Since the late twentieth century, the split-complex multiplication has commonly been seen as a Lorentz boost of a spacetime plane. In that model, the number z = x + y j represents an event in a spatio-temporal plane, where x is measured in seconds and y in light-seconds. The future corresponds to the quadrant of events {z : |y| < x}, which has the split-complex polar decomposition $z = \rho e^{aj} \!$. The model says that z can be reached from the origin by entering a frame of reference of rapidity a and waiting ρ seconds. The split-complex equation
$$e^{aj} \ e^{bj} = e^{(a + b)j}$$
expressing products on the unit hyperbola illustrates the additivity of rapidities for collinear velocities. Simultaneity of events depends on rapidity a;
$$\{ z = \sigma j e^{aj} : \sigma \isin \R \}$$
is the line of events simultaneous with the origin in the frame of reference with rapidity a.

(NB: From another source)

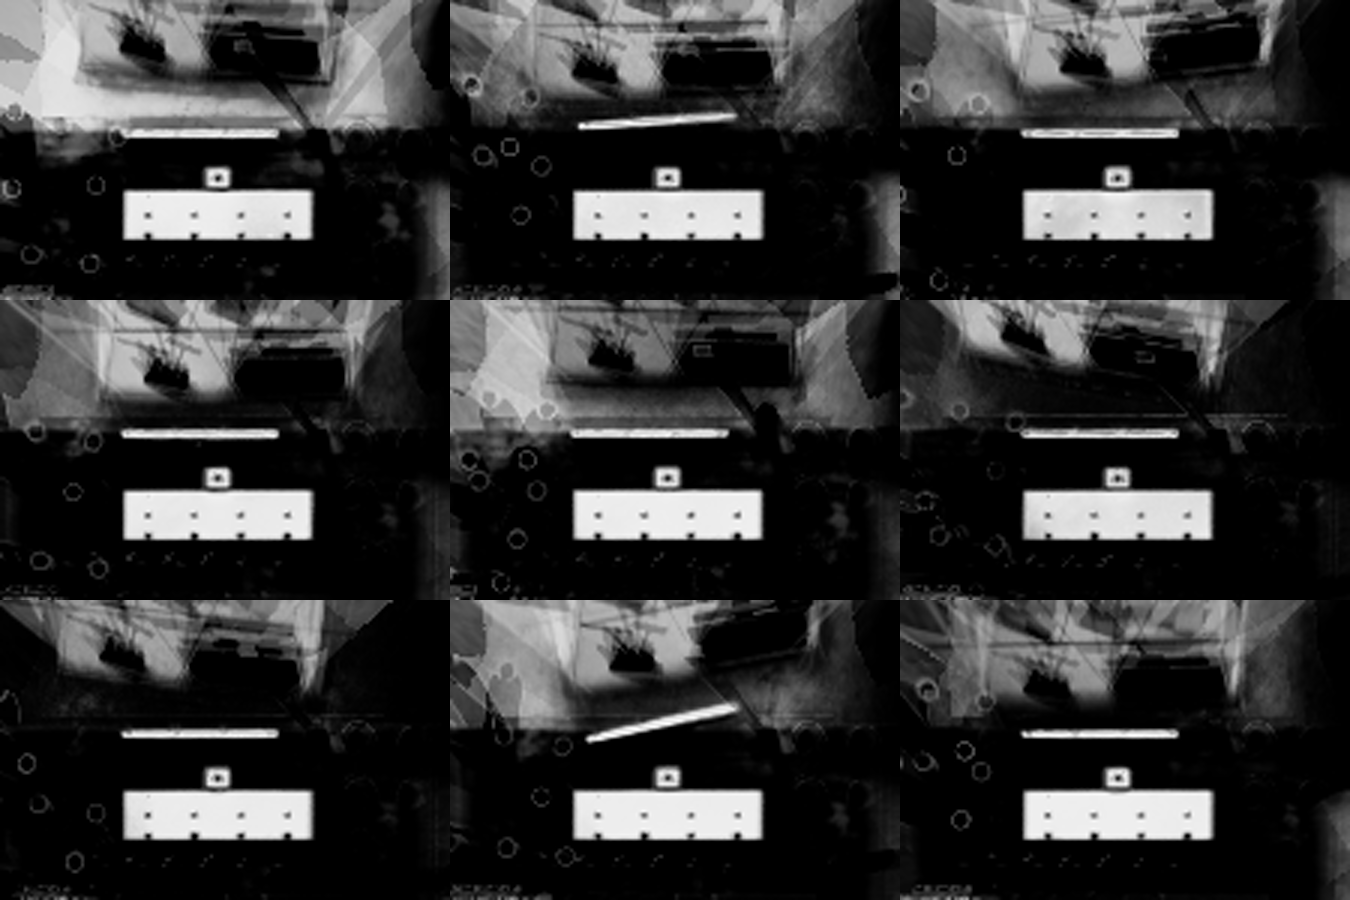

Two events z and w are hyperbolic-orthogonal when $z^*w+zw^* = 0$. Canonical events exp(aj) and j exp(aj) are hyperbolic orthogonal and lie on the axes of a frame of reference in which the events simultaneous with the origin are proportional to j exp(aj).

In 1933 Max Zorn was using the split-octonions and noted the composition algebra property. He realized that the Cayley–Dickson construction, used to generate division algebras, could be modified (with a factor gamma, γ) to construct other composition algebras including the split-octonions. His innovation was perpetuated by Adrian Albert, Richard D. Schafer, and others. The gamma factor, with R as base field, builds split-complex numbers as a composition algebra. Reviewing Albert for Mathematical Reviews, N. H. McCoy wrote that there was an "introduction of some new algebras of order 2^{e} over F generalizing Cayley–Dickson algebras". Taking F = R and e = 1 corresponds to the algebra of this article.

In 1935 J.C. Vignaux and A. Durañona y Vedia developed the split-complex geometric algebra and function theory in four articles in Contribución a las Ciencias Físicas y Matemáticas, National University of La Plata, República Argentina (in Spanish). These expository and pedagogical essays presented the subject for broad appreciation.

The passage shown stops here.